以前より陸上養殖システムの開発をベトナムで行っており、現地の陸上養殖事業者に提供している。この際に、陸上養殖のノウハウ蓄積できていたことが本事業の大きな成功要因である。また、IoTシステムのコア部分がプラットフォーム化されており(Tele-Sentient)、それを活用することで陸上養殖システムを短期間で効率的に開発することができた。さらには、自社開発の無線モジュールを製造・販売していたので、現場で発生するIoTシステムのトラブル対応や低消費電力化などのノウハウが蓄積されており、これも陸上養殖システムの開発で活用することができた
エビ陸上養殖のノウハウを理解するためにSeaside Consulting社から関連する情報を提供してもらうことでさらに知見を深めることができた
データ分析によって養殖池における異常の発生を事前に予測し、ユーザに通知するシステムの実装を第一目標として挑戦したい。また、現在はバナメイエビの養殖向けのシステム開発を行っているが、エビ以外のさまざまな魚種にも挑戦していきたい。
現在の農地法では、農地を農業以外の業務に転用することが難しい。陸上養殖のみならず、他業種への有効活用に向けて、こうした農地利用の規制緩和をお願いしたい。また、新しく事業を展開するために必要な初期投資を軽減するため、国や自治体から補助金を充実してもらいたい。日本の水産業を盛り上げる意味でも、このような補助制度の充実を期待したい。
また、技術面では、センサーの価格がまだ高い。技術革新が進み、品質の良い安価なセンサーが市場に出てくることを期待している。
地方自治体とのコラボレーションを進めていきたい。この事業をプッシュしてもらえるような地方自治体や公共団体と連携する仕組みができればありがたい。
また、アクアポニックス注2のように、養殖で使用した水を農業で活用するといったことも将来的には視野に入れていきたい。
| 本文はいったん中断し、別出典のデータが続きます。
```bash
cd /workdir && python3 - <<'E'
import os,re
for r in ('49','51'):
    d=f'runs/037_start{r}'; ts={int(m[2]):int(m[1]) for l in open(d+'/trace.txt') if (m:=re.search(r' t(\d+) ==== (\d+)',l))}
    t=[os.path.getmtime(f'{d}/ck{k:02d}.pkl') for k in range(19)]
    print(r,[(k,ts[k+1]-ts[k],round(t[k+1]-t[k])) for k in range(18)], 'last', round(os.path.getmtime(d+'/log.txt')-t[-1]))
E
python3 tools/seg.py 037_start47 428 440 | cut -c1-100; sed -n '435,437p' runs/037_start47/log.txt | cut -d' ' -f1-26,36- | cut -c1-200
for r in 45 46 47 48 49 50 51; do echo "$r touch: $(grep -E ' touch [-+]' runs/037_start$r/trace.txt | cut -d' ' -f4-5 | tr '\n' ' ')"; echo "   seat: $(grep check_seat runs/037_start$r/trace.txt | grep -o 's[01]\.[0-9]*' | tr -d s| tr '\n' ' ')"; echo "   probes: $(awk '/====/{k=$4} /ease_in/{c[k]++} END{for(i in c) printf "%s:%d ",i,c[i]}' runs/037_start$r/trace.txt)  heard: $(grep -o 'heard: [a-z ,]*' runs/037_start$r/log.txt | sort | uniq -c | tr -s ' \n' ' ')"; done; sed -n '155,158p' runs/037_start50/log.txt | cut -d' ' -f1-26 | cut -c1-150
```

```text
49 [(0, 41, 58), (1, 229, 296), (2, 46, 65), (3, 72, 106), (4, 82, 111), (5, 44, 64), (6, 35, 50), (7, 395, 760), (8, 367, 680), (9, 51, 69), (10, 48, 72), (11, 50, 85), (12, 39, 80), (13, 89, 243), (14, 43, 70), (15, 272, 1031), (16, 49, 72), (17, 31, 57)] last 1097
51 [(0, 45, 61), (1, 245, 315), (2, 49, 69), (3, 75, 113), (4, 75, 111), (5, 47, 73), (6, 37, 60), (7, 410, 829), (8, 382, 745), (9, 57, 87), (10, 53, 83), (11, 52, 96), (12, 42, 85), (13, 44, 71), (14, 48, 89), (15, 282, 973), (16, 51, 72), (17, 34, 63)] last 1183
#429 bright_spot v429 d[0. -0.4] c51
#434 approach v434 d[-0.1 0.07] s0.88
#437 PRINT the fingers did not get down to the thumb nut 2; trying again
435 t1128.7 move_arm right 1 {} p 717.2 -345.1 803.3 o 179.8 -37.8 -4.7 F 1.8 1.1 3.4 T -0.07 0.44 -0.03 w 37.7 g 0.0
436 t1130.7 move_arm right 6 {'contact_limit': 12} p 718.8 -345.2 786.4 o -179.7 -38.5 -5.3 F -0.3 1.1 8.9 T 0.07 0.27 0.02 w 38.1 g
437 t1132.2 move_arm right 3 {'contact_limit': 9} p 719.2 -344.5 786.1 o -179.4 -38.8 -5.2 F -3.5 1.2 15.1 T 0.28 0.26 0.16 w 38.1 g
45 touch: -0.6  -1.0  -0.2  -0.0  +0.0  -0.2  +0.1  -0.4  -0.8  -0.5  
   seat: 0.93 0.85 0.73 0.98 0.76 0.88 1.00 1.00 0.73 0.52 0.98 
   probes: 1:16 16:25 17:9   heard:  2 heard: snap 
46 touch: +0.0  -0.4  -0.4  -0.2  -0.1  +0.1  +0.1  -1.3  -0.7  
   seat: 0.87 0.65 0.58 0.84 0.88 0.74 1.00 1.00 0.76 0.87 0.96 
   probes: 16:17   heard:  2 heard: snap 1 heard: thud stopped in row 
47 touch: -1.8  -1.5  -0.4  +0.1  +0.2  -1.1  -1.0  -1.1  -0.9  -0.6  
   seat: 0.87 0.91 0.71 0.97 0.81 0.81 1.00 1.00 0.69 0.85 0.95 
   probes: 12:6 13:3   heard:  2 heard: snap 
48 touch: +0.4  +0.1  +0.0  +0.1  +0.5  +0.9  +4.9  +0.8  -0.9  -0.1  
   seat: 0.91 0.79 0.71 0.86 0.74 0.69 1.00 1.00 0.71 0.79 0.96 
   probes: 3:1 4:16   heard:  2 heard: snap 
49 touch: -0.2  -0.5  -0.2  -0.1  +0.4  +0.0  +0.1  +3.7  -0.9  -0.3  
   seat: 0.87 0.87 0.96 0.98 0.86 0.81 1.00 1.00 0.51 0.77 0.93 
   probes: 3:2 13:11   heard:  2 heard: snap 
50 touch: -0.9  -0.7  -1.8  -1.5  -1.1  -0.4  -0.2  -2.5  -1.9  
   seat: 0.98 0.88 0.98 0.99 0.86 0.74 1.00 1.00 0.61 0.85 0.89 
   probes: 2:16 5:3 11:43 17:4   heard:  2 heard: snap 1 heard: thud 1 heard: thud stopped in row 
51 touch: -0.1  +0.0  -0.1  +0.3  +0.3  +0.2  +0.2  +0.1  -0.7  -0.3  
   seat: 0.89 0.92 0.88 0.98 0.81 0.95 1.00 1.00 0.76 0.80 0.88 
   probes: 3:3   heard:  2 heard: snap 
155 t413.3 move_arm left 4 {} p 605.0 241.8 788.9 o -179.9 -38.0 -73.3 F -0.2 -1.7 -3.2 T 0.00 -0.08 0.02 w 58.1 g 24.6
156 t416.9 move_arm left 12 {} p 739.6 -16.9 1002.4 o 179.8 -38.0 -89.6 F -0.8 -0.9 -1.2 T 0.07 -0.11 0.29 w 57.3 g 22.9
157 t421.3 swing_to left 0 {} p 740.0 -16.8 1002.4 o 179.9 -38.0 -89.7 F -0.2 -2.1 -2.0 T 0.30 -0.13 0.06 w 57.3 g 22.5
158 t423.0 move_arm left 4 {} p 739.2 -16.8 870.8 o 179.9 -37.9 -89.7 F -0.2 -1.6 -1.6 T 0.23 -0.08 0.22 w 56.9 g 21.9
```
注2:アクアポニックスとは、水産養殖の「Aquaculture」と、水耕栽培の「Hydroponics」からなる造語で、魚と植物を同じシステムで育てる新しい農業のこと
陸上養殖事業では販路を確保することが重要と考えている。今後、水産物の加工業者、水産物の卸問屋など販路を持っている業者に働きかけ、販路拡大を実現していきたい。
CMエンジニアリング株式会社様からのメッセージをお伝えします。
「当社は自社開発の「IoT向けのワイヤレスセンサネットワークシステムのプラットフォーム(Tele-Sentient)」を提供することで、DX化による地域課題解決や地方創生に取り組んでいきたいと考えております。この活動にお力添え頂ければと考えております。」